Hjalmar Mellin, the son of a clergyman, was born in
Liminka, northern Ostrobothnia, in Finland in 1854. He grew up and received his
schooling in Hämeenlinna (about 100 km north of Helsinki) and undertook his
university studies in Helsinki, where his teacher was the
Swedish
mathematician G. Mittag-Leffler.
In the autumn of 1881 Mellin defended his doctoral dissertation on algebraic
functions of a single complex variable. He made two sojourns in Berlin in 1881
and 1882 to study under K. Weierstrass
and in 1883-84 he returned to continue his studies with Mittag-Leffler
in Stockholm.
Mellin was appointed as a docent at the University of Stockholm from 1884-91 but never actually gave any lectures. Also in 1884 he was appointed a senior lecturer in mathematics at the recently founded Polytechnic Institute which was later (in 1908) to become the Technical University of Finland. In 1901 Mellin withdrew his application for the vacant chair of mathematics at the University of Helsinki in favour of his illustrious (and younger) fellow countryman E. Lindelöf (1870-1946). During the period 1904-07 Mellin was Director of the Polytechnic Institute and in 1908 he became the first professor of mathematics at the new university. He remained at the university for a total of 42 years, retiring in 1926 at the age of 72.

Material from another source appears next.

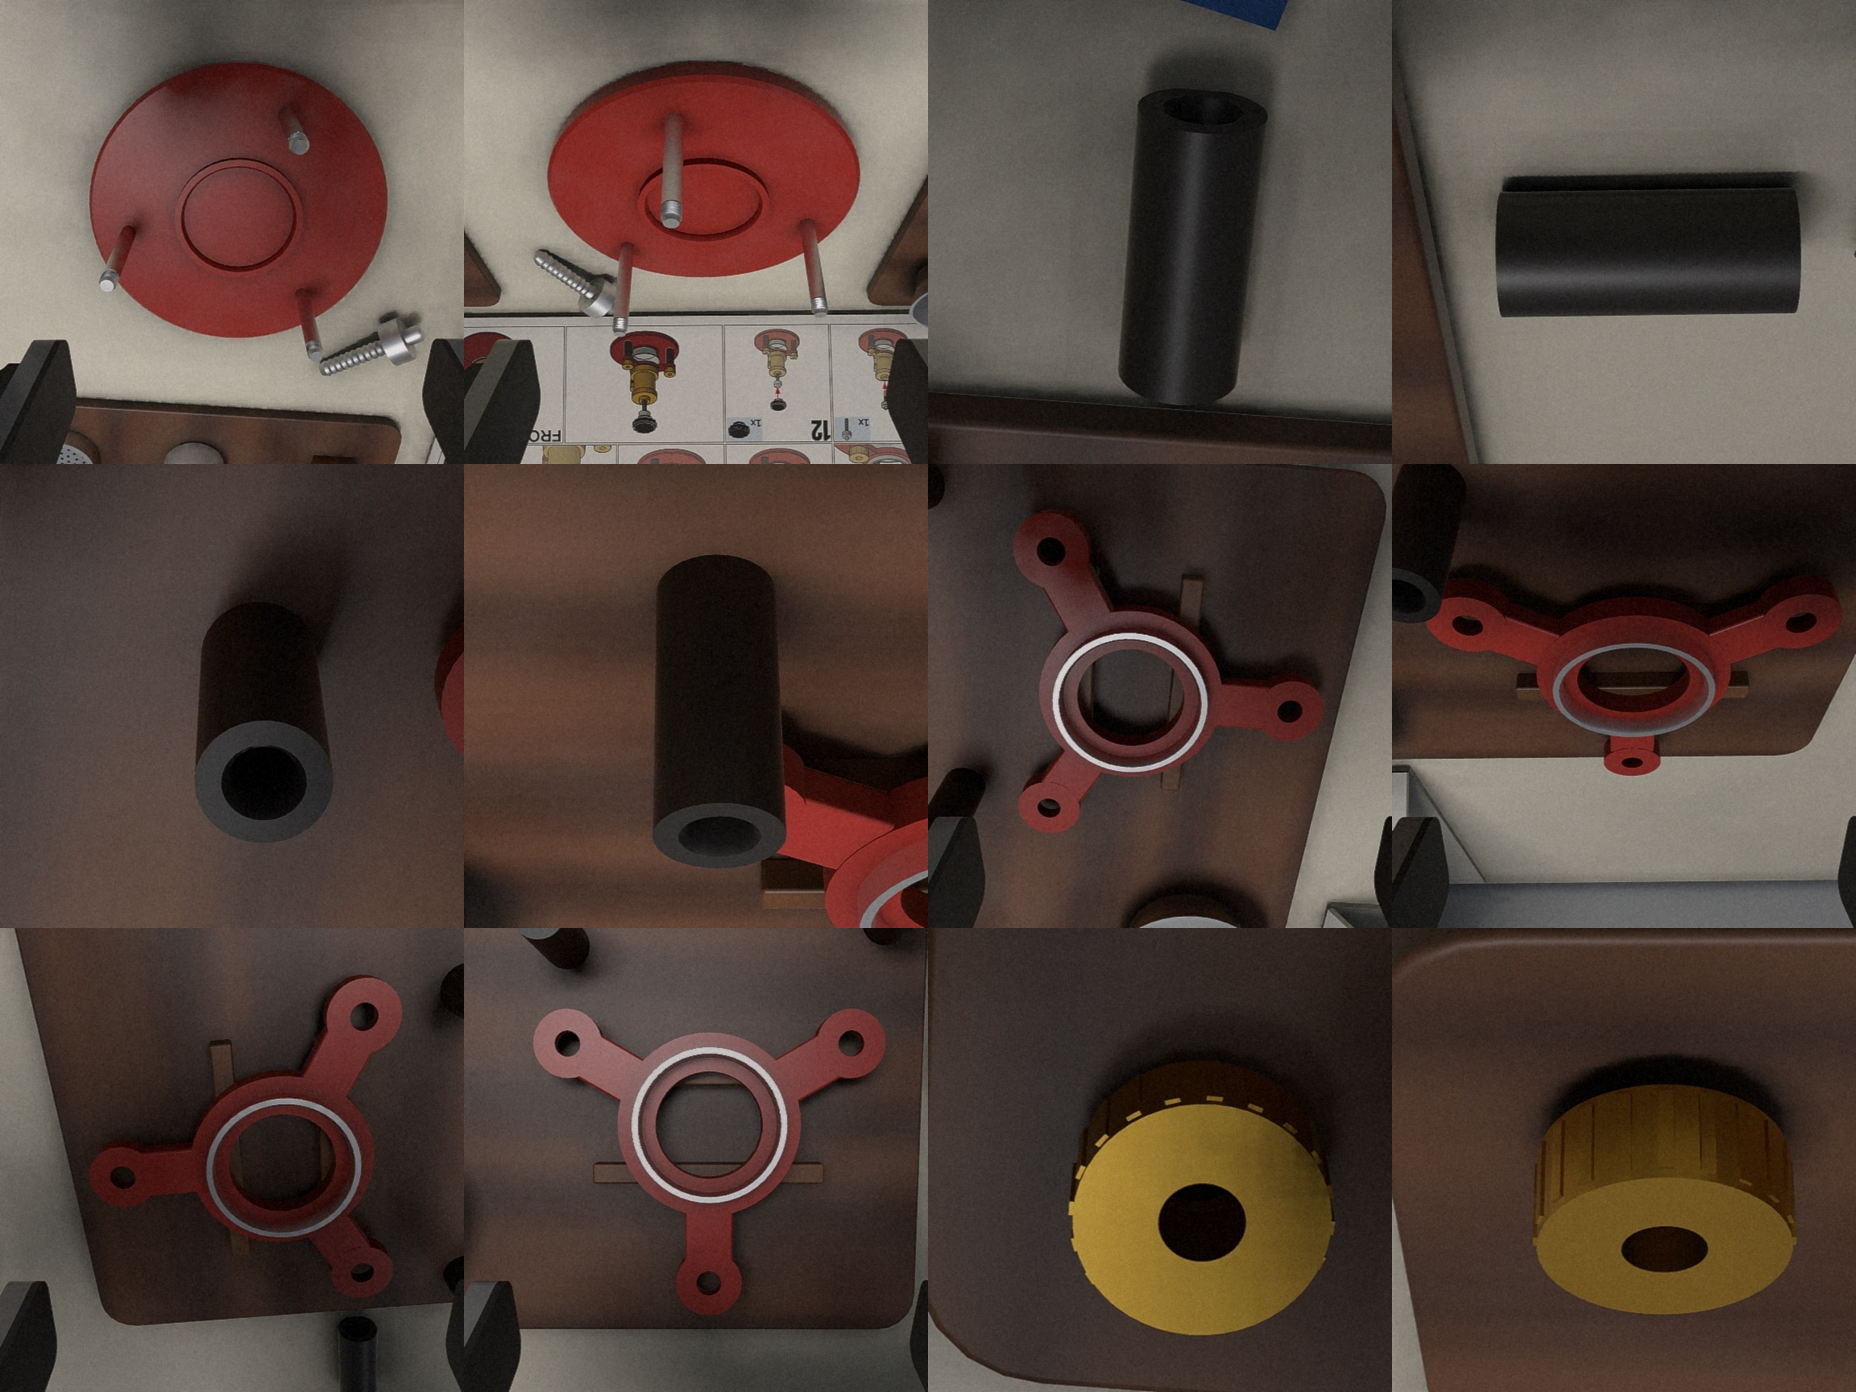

With regard to the ever-burning language question, Mellin was a
fervent fennoman with an apparently fiery temperament. It must be recalled, at
this juncture, that Finland had for a long time been part of the kingdom of
Sweden and had consequently been subjected to its language and culture. (After
the Napoleonic wars Finland became an autonomous Grand Duchy under Russia,
to
finally emerge as an independent republic in the aftermath of the First
World War.)
Mellin was one of the founders of the Finnish Academy of Sciences
in 1908 as a purely Finnish alternative to the predominantly Swedish-speaking
Society of Sciences. From 1908 until his death in 1933, at the age of 79, he
represented his country on the editorial board of Acta Mathematica.
Mellin's research work was principally in the area of the
theory of functions which resulted from the influence of his teachers Mittag-Leffler
and Weierstrass.
He studied the transform
which now bears his name and established its
reciprocal properties. He applied this technique systematically in a long series
of papers to the study of the gamma function, hypergeometric functions,
Dirichlet
series, the Riemann
zeta function and related
number-theoretic functions. He also extended his transform to several variables
and applied it to the solution of partial differential
equations. The use of the inverse form of the transform, expressed as
an integral parallel to the imaginary axis of the variable of integration, was
developed by Mellin as a powerful tool for the generation of asymptotic
expansions. In this theory, he included the possibility of high-order poles
(thereby leading to the inclusion of
logarithmic terms in the expansion) and
to several sequences of poles yielding sums of asymptotic expansions of very
general form.
During the last decade of his life Mellin was, rather curiously for an analyst, preoccupied by Einstein's theory of relativity and he wrote no less than ten papers on this topic. In these papers, where he was largely concerned with general philosophical problems of time and space, he adopted a quixotic standpoint in his attempt to refute the theory as being logically untenable.